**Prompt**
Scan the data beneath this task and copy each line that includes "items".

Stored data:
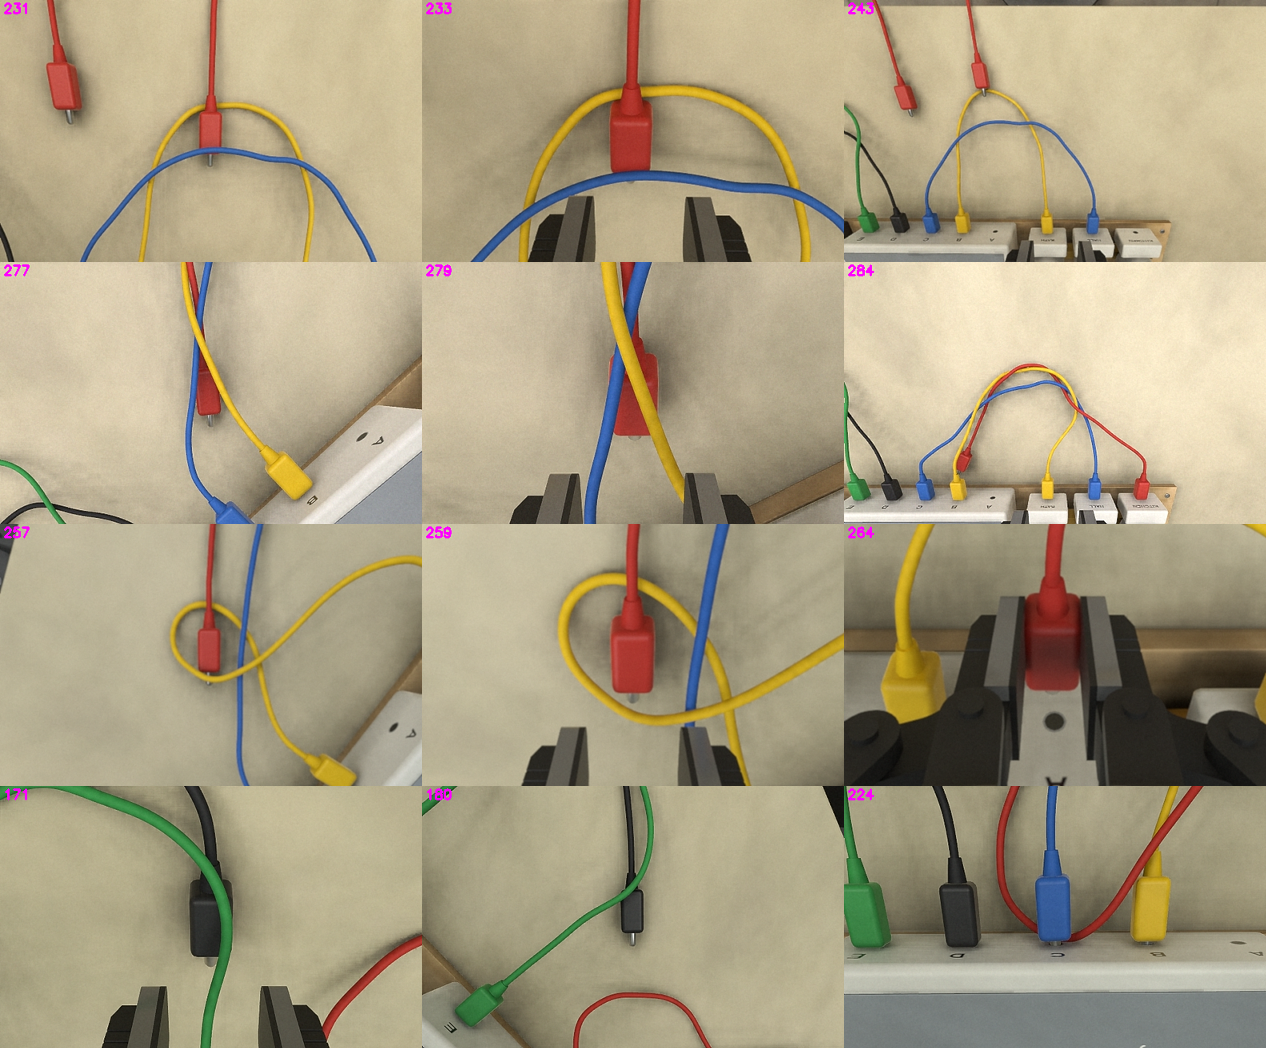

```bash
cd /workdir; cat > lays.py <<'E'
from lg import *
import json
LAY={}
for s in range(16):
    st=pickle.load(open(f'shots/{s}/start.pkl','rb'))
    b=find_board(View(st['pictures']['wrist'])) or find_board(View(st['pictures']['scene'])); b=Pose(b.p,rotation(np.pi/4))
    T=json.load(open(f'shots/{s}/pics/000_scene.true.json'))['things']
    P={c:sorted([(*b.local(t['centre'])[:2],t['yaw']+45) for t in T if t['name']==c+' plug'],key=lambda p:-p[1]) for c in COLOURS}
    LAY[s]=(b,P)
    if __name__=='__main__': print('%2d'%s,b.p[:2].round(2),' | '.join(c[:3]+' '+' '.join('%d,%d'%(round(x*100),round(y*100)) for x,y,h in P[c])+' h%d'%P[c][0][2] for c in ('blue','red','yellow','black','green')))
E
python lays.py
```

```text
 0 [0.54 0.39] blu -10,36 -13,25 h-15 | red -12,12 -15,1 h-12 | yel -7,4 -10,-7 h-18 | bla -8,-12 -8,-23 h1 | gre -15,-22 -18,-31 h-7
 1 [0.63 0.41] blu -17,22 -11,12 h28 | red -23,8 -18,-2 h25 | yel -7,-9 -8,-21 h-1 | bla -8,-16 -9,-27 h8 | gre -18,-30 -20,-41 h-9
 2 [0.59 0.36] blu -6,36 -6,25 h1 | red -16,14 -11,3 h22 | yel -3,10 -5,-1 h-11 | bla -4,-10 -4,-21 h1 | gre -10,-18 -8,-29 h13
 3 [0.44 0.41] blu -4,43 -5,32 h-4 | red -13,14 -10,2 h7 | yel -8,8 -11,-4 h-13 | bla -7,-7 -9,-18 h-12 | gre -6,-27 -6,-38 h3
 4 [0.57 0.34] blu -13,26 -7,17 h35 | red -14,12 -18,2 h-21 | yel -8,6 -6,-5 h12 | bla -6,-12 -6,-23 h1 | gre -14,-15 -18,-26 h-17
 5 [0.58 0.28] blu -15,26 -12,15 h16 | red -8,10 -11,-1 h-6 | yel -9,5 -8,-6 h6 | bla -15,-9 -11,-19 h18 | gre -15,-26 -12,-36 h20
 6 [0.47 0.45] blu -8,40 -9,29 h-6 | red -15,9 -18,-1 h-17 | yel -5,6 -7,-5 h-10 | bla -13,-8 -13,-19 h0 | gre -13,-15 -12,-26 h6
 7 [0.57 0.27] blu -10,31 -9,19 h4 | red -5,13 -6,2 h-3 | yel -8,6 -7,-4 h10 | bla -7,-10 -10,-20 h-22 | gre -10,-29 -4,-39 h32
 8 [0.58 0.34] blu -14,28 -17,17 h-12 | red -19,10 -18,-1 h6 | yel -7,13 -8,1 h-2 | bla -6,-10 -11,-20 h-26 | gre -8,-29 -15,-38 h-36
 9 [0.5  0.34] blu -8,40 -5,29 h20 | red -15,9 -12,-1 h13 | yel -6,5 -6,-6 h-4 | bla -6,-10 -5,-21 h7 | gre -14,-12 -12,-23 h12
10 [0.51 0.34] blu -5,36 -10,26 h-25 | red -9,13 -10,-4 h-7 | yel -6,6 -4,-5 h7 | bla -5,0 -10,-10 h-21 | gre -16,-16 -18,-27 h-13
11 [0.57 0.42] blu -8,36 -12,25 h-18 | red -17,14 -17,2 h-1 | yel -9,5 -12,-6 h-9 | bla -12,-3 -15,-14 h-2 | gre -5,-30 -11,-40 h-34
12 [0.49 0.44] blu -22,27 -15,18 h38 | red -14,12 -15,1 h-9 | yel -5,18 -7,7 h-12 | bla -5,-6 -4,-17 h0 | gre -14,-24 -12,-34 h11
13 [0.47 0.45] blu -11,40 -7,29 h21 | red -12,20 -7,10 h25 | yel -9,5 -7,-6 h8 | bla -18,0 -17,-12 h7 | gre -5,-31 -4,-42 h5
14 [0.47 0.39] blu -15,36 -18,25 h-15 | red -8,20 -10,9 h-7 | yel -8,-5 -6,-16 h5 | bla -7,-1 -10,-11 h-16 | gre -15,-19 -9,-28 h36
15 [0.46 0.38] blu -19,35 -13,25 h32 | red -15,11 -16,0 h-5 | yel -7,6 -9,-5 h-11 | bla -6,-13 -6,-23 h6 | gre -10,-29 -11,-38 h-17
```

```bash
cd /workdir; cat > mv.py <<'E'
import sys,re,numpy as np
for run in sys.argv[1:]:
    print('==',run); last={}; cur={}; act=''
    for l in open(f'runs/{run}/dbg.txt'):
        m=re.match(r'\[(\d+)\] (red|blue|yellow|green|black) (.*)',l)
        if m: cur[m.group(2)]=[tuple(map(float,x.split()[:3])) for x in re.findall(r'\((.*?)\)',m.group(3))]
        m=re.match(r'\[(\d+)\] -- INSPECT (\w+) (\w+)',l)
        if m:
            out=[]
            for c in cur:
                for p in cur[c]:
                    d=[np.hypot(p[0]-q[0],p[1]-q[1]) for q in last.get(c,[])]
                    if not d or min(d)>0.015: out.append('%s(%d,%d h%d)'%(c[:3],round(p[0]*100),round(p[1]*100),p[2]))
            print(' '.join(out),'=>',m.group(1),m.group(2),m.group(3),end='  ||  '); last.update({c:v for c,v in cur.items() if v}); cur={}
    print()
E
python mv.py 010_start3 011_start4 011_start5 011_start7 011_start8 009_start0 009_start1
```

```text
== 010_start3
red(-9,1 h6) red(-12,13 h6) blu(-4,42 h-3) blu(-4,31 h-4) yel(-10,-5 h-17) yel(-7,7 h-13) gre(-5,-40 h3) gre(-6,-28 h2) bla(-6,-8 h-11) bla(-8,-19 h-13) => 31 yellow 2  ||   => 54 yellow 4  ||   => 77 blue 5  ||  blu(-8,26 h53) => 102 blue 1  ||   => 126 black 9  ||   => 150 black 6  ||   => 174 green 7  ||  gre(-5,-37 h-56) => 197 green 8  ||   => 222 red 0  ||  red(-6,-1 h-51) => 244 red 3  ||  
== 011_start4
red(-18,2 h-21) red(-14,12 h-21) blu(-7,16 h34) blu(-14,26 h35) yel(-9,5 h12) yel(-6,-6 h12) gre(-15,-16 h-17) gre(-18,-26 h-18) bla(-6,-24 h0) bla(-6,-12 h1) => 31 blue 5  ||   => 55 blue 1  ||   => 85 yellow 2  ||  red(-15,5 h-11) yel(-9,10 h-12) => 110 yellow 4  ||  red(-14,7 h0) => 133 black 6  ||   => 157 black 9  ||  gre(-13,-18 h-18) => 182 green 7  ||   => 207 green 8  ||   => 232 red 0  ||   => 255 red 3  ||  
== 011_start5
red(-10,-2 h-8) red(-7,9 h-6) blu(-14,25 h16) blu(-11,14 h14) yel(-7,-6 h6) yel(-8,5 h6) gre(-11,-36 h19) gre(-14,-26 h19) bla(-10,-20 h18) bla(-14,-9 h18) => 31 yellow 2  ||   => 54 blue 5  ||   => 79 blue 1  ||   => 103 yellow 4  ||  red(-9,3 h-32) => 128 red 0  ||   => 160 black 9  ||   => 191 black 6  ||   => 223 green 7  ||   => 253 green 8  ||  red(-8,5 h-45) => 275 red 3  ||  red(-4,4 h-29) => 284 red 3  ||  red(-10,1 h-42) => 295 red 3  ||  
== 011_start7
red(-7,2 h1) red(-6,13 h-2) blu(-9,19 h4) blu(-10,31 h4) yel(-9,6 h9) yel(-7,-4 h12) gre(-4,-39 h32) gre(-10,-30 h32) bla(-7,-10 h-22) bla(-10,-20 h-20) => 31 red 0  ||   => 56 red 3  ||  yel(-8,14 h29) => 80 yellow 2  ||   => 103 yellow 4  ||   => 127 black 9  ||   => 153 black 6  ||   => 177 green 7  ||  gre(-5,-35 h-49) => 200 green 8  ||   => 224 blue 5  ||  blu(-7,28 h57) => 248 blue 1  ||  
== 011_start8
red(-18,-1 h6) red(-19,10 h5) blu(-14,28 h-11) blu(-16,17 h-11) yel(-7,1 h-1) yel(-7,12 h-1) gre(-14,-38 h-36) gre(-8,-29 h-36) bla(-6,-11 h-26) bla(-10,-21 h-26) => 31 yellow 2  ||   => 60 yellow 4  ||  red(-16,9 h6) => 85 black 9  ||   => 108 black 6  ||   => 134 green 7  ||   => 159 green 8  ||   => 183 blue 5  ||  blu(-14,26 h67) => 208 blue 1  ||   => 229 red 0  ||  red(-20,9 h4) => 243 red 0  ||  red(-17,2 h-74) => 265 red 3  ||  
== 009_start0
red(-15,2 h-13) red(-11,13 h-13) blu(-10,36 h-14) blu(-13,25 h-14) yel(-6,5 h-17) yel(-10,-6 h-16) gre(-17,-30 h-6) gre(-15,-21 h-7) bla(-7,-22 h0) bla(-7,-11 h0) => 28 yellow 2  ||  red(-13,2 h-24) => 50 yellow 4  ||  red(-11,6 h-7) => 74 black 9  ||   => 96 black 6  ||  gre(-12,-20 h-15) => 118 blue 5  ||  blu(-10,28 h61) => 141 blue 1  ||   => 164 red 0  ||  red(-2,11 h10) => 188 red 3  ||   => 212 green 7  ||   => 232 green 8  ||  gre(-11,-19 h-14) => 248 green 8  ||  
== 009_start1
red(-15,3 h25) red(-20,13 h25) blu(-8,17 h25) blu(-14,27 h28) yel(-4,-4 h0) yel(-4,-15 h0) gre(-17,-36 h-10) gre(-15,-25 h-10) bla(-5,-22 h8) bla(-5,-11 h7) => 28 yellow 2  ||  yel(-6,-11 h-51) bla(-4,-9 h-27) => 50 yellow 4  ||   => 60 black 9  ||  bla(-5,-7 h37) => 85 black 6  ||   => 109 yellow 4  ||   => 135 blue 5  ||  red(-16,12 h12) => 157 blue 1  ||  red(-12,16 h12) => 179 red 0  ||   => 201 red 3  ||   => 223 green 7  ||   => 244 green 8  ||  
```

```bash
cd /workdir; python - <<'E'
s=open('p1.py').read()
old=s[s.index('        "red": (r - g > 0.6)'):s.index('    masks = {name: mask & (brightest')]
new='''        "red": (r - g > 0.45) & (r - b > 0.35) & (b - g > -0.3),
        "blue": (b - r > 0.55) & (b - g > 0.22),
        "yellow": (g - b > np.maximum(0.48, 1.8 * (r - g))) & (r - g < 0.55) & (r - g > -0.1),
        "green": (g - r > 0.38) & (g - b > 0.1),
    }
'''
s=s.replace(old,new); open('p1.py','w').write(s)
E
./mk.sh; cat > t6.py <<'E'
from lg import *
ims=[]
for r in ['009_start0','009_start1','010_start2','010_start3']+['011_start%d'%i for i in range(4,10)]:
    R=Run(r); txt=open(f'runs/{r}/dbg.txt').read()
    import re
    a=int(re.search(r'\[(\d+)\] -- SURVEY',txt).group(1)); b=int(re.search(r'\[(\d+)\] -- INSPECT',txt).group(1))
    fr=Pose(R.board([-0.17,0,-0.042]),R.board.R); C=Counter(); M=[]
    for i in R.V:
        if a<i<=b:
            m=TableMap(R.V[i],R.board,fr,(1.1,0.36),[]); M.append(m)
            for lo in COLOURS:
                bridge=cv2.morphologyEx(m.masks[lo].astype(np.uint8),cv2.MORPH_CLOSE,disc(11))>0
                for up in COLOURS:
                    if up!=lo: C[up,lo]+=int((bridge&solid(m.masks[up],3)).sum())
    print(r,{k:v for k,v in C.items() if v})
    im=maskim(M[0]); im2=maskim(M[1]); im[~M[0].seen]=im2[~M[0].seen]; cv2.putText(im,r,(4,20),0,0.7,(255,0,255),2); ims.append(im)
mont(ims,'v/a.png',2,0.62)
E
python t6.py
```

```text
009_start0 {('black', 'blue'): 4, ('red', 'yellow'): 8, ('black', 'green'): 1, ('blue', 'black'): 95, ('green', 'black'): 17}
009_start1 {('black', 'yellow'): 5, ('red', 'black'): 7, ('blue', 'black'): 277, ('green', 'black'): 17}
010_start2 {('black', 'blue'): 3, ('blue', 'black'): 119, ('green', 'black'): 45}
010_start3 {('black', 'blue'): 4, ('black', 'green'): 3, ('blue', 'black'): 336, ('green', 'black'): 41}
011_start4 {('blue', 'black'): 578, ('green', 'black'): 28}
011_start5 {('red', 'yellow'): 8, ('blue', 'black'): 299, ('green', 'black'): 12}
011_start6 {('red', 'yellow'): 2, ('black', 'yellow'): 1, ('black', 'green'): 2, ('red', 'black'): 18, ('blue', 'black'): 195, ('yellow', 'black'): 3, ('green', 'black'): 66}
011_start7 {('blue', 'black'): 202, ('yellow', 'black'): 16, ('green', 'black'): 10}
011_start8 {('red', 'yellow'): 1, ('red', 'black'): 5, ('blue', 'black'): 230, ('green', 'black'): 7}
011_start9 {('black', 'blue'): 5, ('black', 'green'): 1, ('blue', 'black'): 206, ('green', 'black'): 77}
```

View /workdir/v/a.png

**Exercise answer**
            print(' '.join(out),'=>',m.group(1),m.group(2),m.group(3),end='  ||  '); last.update({c:v for c,v in cur.items() if v}); cur={}
    print(r,{k:v for k,v in C.items() if v})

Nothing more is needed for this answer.